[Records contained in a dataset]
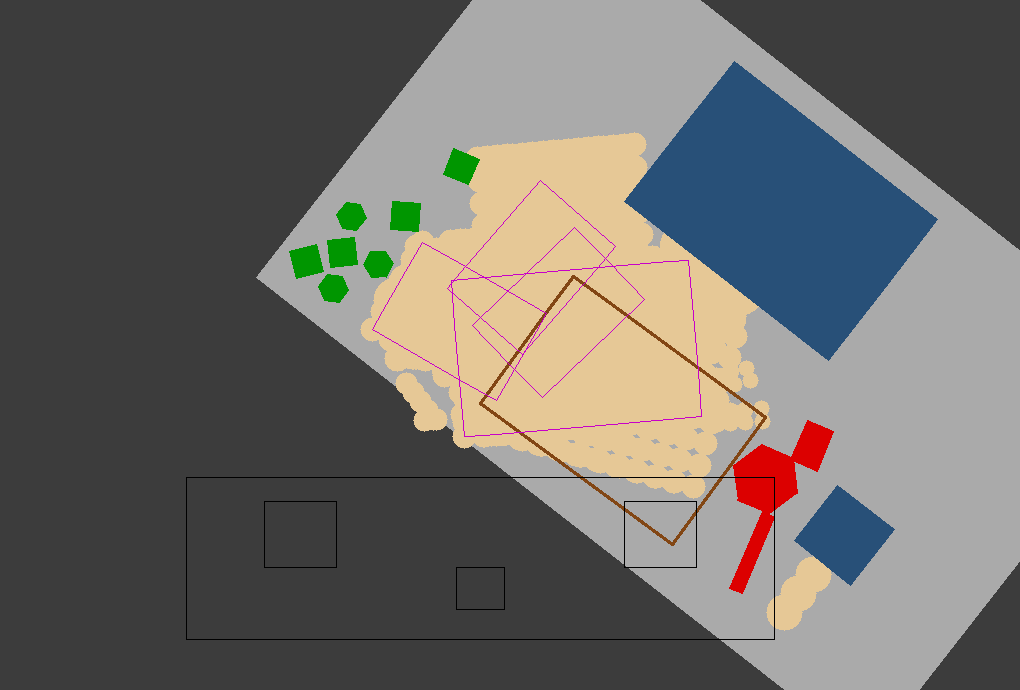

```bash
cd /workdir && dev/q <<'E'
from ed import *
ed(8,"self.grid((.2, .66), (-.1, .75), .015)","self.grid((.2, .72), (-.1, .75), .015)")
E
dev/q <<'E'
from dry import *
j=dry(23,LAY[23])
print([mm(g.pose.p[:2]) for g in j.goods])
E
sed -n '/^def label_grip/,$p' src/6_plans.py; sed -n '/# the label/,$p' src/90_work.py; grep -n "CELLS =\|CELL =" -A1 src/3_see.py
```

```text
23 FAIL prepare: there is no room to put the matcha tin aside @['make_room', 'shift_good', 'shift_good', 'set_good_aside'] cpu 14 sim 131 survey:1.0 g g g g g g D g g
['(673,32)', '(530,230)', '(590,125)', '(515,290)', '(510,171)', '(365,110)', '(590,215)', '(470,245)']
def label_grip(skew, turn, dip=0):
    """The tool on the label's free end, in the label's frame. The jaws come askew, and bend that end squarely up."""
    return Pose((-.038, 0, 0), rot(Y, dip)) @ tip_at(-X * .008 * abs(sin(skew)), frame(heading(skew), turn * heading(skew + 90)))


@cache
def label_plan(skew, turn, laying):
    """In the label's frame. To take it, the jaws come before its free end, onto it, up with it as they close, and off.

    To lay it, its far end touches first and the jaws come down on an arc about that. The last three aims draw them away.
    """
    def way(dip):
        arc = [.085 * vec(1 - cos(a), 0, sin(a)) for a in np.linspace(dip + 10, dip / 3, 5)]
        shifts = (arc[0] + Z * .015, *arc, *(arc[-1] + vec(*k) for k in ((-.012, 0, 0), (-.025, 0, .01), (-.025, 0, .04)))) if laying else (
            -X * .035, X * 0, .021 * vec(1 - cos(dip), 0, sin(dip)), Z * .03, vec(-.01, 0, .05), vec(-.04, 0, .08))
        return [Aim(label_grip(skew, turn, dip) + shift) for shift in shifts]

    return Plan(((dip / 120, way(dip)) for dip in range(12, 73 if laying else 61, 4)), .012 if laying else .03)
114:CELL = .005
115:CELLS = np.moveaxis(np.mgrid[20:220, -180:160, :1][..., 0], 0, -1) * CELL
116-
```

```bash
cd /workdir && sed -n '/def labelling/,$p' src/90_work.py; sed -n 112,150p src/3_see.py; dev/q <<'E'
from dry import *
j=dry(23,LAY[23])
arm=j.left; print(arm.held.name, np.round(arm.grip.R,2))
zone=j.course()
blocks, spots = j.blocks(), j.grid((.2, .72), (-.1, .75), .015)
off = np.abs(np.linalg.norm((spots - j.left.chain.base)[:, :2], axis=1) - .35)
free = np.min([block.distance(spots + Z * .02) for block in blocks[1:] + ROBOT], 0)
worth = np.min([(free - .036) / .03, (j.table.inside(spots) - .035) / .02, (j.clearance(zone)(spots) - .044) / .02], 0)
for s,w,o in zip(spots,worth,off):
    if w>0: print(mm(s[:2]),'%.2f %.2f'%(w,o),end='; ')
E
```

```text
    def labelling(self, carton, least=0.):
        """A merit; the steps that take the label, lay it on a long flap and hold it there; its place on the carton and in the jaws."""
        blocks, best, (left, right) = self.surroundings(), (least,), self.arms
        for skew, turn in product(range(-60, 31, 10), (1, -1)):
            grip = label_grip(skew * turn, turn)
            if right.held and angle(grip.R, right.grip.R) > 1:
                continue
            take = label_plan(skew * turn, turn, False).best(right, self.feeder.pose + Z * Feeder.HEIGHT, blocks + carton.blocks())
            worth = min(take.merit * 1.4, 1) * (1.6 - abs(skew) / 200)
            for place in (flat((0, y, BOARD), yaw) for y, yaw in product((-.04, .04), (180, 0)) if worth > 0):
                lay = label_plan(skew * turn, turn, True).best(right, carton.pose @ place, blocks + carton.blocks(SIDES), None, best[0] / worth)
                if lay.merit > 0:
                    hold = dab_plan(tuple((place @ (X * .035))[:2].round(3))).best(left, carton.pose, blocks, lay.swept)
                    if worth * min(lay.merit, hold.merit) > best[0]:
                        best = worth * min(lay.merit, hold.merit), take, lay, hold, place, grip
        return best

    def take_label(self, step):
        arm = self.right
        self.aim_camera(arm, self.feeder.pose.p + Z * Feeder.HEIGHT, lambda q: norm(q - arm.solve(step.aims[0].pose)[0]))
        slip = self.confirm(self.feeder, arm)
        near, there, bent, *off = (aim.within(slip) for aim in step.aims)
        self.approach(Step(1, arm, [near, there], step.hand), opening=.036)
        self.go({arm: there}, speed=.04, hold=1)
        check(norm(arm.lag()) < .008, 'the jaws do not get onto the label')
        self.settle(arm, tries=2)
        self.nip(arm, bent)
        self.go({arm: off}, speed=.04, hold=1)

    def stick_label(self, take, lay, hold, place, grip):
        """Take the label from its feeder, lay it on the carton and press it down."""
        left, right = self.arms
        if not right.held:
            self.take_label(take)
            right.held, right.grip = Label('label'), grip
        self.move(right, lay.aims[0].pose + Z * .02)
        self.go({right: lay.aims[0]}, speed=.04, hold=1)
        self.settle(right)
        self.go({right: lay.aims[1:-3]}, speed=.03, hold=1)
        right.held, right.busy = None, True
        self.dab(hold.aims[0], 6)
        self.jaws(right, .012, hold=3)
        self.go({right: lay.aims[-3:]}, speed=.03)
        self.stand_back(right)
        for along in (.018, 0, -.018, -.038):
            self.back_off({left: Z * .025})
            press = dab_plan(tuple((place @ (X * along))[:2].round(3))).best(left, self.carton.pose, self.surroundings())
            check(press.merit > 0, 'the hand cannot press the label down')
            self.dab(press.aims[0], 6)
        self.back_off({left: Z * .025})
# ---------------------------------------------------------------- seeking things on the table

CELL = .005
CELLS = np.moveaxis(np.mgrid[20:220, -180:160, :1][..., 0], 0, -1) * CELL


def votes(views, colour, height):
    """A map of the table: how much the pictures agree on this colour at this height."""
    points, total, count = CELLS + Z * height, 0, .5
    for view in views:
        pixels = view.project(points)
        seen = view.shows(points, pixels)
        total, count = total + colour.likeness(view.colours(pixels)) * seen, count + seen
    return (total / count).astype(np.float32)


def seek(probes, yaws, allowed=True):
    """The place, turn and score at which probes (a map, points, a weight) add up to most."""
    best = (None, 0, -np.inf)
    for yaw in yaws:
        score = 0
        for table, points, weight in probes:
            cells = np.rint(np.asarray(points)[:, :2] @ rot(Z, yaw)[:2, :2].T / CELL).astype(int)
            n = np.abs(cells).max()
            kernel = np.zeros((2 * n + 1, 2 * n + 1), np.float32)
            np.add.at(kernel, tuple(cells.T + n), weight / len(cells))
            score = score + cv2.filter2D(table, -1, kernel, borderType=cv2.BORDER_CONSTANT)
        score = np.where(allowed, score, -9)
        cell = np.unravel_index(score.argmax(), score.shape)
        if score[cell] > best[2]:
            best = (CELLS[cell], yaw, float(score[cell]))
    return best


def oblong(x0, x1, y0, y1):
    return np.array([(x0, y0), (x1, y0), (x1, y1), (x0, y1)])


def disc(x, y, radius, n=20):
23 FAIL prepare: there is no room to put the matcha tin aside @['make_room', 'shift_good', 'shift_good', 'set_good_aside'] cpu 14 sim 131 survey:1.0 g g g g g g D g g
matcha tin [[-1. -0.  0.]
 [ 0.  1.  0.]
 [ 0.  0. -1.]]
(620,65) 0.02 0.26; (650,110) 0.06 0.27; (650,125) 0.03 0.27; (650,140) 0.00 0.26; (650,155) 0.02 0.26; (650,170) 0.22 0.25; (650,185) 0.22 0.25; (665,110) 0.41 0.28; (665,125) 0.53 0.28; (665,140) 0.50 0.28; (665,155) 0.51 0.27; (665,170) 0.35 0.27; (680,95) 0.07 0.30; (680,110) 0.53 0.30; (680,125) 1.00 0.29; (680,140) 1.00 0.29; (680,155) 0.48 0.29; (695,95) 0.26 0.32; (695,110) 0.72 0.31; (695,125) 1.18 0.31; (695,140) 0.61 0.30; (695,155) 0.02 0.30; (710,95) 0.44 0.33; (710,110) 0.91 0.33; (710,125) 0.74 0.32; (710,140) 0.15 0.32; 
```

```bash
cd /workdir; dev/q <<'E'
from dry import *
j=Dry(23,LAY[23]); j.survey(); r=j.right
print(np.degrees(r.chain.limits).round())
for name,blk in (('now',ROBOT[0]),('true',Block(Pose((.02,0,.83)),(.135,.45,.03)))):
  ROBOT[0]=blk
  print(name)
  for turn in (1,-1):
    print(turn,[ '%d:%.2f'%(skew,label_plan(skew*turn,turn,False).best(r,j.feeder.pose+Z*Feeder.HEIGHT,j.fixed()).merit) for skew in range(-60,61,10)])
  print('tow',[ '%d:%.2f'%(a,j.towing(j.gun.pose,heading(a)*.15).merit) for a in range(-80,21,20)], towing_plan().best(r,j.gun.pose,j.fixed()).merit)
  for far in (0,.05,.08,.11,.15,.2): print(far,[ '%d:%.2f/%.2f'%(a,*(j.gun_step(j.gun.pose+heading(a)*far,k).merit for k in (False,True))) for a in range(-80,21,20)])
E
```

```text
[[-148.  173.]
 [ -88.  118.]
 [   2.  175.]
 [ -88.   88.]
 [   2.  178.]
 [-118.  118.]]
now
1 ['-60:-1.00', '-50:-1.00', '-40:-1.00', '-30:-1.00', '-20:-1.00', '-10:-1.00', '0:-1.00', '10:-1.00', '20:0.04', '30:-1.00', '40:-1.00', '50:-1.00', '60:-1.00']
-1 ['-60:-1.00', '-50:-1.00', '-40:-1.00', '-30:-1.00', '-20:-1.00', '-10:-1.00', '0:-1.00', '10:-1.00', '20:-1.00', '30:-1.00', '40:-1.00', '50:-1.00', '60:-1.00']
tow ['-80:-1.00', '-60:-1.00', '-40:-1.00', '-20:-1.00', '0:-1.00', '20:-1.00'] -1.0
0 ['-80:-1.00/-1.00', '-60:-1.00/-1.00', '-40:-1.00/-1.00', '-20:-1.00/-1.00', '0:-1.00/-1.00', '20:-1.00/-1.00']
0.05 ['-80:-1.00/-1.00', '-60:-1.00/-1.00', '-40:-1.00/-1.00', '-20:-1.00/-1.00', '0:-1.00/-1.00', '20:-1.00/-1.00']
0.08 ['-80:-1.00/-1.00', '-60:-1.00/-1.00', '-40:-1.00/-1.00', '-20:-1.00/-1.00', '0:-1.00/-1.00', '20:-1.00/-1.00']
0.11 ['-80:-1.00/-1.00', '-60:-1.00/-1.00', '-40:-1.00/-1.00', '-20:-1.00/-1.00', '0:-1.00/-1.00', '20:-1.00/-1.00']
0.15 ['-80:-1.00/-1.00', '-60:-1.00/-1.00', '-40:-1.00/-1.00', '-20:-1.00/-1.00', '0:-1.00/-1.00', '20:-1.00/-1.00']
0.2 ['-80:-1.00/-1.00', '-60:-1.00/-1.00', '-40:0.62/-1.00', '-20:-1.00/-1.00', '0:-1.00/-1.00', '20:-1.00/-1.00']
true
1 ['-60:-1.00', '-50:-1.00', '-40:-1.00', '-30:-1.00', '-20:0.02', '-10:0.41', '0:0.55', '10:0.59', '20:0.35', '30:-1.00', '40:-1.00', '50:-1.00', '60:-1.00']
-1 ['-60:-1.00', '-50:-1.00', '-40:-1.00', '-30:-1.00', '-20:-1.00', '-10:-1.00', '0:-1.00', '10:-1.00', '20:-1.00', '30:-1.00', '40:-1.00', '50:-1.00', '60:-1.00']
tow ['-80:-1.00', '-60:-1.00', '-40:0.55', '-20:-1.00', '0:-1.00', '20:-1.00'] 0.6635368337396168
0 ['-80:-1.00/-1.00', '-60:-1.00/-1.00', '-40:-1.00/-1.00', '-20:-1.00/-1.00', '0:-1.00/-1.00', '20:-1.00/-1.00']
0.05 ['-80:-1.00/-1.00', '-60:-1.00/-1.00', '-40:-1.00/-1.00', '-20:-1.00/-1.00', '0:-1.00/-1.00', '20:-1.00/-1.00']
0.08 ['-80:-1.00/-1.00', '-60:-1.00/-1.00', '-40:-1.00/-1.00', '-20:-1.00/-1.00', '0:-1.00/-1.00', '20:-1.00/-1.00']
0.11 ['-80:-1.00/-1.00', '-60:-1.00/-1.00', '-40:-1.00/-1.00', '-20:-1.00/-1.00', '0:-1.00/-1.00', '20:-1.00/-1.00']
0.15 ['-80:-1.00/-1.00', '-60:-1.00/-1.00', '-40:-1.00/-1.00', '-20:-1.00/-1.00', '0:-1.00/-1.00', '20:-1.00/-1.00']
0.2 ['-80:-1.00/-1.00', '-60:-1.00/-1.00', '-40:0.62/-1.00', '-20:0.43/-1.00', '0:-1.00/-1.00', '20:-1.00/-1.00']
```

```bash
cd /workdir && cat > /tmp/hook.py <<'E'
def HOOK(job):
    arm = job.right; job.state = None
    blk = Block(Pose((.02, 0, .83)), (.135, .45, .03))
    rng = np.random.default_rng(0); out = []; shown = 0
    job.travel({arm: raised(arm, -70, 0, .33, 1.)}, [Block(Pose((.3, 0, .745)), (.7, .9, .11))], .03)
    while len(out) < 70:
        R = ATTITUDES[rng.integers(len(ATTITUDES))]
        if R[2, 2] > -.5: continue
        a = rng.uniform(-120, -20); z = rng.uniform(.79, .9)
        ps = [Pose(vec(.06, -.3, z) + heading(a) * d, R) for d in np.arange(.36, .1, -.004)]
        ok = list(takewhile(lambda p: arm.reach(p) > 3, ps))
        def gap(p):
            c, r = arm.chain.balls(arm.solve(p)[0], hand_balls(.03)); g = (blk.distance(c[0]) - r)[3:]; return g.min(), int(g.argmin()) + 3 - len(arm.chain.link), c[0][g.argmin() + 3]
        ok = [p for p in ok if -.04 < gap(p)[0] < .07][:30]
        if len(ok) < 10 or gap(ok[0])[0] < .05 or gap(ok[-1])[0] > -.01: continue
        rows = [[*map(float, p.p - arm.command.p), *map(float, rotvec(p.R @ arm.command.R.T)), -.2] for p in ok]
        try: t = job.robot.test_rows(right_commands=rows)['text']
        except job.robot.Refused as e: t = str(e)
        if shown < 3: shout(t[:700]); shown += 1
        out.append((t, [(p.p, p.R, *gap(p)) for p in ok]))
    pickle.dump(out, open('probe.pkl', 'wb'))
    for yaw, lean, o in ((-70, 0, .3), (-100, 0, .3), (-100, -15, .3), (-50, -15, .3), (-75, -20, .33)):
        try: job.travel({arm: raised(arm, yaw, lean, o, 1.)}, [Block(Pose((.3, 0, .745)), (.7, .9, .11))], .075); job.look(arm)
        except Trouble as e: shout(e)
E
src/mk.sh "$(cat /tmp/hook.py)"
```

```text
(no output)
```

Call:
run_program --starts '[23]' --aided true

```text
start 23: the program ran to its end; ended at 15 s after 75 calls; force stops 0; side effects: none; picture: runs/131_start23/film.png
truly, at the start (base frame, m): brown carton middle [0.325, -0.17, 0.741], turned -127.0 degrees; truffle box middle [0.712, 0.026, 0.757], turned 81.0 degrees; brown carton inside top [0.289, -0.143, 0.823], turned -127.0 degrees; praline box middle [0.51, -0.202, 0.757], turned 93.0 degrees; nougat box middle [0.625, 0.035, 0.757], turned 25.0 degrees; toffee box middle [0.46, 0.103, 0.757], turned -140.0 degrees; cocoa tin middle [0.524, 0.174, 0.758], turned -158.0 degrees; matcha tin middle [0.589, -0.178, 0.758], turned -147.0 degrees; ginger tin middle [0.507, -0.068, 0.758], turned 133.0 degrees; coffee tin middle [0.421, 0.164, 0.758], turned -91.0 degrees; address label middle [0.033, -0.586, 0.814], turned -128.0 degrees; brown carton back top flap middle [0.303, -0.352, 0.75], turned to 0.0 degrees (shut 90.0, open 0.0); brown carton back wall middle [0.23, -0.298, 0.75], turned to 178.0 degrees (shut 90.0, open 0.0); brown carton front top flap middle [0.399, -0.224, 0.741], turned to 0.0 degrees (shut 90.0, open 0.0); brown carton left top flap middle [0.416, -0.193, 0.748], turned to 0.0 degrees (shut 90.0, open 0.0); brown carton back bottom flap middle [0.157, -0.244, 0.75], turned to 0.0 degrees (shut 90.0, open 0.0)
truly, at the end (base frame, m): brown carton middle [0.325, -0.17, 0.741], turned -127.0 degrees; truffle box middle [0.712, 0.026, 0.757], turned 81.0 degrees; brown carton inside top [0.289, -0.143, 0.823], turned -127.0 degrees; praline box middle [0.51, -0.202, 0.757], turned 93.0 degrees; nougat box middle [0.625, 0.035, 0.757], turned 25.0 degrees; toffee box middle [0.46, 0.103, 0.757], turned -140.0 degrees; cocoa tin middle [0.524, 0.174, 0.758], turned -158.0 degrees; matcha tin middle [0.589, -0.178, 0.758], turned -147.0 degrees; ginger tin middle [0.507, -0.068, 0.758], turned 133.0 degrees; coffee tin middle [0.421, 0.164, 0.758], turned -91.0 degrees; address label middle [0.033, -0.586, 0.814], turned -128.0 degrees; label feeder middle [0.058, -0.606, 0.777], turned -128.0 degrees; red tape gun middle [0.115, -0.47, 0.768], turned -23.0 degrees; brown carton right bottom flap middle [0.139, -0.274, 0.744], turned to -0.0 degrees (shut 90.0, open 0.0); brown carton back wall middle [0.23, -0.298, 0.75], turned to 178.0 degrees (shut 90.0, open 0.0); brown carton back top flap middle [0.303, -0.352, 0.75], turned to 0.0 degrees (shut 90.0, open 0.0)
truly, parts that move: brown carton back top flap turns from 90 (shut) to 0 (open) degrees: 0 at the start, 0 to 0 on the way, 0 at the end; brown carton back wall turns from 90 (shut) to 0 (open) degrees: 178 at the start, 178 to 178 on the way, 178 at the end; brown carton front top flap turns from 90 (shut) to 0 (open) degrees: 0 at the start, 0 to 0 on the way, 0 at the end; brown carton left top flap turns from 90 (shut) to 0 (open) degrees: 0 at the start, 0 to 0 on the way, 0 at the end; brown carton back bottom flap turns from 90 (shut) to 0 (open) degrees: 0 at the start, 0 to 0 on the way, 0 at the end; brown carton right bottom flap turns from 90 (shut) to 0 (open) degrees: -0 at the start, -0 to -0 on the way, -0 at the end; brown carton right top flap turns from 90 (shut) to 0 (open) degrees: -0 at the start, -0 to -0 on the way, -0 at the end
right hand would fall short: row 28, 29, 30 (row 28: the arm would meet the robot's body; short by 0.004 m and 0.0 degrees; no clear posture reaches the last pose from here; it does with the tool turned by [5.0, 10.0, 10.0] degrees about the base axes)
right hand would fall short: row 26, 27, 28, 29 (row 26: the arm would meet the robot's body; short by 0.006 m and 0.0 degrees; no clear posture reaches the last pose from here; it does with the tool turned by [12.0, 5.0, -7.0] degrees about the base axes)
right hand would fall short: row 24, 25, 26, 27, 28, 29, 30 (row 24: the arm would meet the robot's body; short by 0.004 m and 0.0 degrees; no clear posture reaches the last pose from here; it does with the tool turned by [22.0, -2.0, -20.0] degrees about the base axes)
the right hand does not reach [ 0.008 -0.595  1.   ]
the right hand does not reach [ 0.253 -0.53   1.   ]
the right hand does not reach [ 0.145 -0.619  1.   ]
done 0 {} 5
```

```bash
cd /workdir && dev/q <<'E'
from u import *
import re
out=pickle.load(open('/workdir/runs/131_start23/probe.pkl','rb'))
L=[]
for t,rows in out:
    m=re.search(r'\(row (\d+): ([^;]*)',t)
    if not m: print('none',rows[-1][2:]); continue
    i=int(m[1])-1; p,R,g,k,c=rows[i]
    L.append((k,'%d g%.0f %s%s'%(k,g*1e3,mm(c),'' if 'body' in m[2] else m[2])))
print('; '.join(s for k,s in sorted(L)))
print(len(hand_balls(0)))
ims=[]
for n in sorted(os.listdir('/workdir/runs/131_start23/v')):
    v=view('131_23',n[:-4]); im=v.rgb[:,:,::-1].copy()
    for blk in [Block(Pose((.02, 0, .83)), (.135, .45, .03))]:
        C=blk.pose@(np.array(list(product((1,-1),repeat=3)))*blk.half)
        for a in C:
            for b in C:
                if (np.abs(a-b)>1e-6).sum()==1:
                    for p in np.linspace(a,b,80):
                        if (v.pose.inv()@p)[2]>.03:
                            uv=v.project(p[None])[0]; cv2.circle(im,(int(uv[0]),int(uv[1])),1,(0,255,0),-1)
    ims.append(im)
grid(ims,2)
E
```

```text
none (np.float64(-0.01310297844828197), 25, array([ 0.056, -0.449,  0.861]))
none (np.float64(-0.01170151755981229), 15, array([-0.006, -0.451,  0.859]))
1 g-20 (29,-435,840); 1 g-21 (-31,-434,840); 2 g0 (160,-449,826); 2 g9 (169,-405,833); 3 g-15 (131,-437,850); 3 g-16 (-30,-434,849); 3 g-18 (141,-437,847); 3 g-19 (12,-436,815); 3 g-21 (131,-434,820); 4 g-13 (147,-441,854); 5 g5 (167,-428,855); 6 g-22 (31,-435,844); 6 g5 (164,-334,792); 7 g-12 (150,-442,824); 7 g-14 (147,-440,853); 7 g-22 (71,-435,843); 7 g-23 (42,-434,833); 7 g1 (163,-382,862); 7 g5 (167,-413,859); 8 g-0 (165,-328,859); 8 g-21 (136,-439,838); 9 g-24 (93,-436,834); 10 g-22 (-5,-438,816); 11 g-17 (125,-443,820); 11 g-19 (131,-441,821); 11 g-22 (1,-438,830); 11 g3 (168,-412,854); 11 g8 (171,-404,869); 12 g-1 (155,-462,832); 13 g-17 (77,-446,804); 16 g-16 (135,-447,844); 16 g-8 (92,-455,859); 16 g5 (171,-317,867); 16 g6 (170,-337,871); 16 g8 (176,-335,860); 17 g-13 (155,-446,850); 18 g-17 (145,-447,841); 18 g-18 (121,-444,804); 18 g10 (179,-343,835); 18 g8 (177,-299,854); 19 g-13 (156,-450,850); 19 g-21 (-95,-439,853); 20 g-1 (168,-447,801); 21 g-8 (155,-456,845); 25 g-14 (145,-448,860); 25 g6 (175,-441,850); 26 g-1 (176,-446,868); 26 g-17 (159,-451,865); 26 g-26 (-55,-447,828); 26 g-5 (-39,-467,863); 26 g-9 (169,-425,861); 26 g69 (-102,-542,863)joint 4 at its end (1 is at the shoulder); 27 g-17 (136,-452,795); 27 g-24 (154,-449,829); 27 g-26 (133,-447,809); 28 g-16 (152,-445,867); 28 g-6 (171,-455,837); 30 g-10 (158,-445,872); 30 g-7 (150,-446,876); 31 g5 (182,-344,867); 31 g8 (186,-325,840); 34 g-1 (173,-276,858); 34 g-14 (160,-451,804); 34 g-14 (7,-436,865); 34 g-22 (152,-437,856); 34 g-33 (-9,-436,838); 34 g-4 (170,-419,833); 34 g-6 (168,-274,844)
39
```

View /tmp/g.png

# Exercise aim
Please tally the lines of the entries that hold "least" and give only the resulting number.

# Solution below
2